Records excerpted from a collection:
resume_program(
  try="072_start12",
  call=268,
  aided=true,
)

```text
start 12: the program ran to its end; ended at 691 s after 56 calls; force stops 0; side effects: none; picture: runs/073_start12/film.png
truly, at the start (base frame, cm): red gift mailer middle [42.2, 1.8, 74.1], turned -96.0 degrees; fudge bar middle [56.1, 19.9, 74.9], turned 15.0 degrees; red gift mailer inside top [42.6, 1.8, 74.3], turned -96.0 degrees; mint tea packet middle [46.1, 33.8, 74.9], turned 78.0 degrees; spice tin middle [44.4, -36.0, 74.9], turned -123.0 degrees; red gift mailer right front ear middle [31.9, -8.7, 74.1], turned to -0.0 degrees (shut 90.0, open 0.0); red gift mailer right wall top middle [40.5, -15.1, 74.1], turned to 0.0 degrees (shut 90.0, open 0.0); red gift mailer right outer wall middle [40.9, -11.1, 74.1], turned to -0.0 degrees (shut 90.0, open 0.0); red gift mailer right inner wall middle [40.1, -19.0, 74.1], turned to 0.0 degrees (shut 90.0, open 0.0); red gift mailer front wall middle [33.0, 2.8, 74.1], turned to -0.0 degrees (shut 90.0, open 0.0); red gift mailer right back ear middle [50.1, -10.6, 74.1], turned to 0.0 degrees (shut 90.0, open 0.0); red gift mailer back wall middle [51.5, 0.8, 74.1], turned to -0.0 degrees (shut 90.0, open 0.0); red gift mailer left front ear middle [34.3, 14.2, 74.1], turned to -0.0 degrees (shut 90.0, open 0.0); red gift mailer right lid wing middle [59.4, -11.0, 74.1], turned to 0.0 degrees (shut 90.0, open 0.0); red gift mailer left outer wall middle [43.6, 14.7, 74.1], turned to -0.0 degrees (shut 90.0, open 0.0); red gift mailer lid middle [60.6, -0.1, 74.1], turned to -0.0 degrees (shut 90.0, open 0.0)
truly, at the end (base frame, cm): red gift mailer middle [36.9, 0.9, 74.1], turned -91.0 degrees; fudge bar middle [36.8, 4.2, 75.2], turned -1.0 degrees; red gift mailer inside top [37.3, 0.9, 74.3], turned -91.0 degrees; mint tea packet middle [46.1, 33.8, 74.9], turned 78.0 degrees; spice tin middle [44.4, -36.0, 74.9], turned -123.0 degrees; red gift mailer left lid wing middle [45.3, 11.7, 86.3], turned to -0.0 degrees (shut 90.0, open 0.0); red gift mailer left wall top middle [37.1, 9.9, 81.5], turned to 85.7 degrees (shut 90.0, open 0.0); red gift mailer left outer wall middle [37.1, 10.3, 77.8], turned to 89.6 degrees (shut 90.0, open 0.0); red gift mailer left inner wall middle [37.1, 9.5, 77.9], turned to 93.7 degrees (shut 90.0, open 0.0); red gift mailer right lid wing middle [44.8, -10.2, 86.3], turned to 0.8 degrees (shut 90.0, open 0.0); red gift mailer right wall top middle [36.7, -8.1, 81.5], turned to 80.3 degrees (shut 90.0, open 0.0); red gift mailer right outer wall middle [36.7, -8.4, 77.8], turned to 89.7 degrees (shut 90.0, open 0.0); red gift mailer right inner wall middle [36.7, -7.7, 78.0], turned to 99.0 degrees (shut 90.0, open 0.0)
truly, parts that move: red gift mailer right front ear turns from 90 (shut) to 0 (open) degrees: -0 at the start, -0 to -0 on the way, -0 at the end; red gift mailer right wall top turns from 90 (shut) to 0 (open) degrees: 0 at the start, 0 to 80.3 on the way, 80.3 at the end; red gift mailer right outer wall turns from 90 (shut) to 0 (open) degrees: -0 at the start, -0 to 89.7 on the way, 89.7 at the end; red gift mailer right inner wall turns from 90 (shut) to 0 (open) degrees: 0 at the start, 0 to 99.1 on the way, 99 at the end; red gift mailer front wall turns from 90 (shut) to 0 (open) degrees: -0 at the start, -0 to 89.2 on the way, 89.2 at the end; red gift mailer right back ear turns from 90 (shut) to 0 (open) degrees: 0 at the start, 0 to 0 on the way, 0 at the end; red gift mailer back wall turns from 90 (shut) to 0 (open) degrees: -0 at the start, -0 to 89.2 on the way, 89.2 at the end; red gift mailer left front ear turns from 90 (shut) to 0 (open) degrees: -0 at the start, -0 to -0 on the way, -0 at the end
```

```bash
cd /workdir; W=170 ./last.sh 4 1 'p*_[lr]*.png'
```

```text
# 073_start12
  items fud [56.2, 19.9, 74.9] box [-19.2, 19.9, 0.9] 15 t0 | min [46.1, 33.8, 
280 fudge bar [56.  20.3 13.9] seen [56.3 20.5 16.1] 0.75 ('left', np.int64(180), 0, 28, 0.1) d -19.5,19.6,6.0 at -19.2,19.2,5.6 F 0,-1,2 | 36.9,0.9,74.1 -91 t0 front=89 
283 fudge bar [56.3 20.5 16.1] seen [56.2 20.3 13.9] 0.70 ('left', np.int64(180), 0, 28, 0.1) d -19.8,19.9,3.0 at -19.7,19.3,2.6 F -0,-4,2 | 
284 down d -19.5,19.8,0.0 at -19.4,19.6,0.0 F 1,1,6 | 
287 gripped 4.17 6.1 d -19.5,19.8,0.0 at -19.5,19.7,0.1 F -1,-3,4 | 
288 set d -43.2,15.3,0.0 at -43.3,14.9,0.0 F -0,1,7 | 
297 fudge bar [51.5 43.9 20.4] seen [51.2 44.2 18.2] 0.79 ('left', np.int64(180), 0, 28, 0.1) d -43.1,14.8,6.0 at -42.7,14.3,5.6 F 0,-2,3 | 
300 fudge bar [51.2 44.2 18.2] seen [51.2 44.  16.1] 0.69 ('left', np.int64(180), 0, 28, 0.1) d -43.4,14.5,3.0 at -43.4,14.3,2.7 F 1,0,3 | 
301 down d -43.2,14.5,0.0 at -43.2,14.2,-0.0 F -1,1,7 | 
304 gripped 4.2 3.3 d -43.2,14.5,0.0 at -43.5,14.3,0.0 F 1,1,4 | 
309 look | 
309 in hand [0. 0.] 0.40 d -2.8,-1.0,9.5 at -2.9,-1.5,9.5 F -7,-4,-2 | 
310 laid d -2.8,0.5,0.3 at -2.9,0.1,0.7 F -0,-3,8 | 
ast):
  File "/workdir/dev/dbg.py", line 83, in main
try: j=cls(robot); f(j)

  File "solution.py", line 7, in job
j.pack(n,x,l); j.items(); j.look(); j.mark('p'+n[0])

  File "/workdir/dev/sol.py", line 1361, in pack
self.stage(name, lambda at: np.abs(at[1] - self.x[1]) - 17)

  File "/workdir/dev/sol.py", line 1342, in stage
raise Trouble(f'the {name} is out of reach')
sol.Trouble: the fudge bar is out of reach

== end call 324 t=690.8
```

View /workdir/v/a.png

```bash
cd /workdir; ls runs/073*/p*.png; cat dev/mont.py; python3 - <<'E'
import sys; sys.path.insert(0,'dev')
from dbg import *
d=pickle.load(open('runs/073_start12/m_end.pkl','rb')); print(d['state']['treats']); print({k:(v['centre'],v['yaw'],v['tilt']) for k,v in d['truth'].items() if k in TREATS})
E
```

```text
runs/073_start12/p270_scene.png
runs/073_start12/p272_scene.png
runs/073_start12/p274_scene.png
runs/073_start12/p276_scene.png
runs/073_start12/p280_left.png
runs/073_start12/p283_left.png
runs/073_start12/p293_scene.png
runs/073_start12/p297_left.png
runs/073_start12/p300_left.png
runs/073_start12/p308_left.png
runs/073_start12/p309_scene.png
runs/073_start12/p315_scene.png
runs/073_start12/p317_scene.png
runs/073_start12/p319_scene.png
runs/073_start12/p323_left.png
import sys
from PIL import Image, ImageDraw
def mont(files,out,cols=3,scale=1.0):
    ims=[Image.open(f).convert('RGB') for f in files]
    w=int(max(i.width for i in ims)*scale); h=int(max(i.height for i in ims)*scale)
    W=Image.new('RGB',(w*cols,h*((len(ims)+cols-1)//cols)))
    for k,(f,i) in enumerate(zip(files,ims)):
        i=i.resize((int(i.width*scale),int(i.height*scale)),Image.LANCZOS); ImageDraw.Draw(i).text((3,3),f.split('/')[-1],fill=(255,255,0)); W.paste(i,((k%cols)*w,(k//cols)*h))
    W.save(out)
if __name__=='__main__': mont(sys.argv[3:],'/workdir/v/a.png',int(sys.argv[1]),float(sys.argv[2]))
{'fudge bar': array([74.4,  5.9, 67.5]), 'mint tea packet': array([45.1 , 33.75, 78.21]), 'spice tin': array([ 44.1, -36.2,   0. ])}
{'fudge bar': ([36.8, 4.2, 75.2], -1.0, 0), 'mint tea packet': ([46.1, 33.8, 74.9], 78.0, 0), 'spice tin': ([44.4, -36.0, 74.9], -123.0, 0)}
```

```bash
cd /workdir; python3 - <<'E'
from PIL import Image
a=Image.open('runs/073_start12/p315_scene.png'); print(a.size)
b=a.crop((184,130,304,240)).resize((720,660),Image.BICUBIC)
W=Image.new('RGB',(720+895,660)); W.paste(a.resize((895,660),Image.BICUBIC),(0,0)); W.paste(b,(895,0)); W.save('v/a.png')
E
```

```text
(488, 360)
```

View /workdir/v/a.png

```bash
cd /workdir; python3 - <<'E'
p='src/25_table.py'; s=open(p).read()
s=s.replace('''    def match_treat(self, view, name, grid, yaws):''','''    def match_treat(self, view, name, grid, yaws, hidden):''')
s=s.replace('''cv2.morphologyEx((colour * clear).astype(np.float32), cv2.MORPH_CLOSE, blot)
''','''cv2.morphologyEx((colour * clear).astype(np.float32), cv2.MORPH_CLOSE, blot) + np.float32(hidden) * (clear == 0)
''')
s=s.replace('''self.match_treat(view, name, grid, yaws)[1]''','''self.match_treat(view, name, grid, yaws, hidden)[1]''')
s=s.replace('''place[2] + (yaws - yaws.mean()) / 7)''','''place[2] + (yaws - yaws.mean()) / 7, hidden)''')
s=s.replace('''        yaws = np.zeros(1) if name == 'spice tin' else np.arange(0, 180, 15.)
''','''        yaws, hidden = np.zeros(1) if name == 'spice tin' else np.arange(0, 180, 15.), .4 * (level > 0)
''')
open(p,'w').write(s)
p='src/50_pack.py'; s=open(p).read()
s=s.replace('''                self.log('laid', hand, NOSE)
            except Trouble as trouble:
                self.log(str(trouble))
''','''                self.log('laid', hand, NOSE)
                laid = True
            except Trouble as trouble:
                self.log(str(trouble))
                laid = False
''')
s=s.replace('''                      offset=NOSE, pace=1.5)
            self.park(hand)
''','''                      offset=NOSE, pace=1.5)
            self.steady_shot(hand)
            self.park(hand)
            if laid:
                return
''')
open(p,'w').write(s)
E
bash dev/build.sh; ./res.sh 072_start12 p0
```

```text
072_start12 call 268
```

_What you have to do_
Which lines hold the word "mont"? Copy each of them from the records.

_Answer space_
cd /workdir; ls runs/073*/p*.png; cat dev/mont.py; python3 - <<'E'
def mont(files,out,cols=3,scale=1.0):
if __name__=='__main__': mont(sys.argv[3:],'/workdir/v/a.png',int(sys.argv[1]),float(sys.argv[2]))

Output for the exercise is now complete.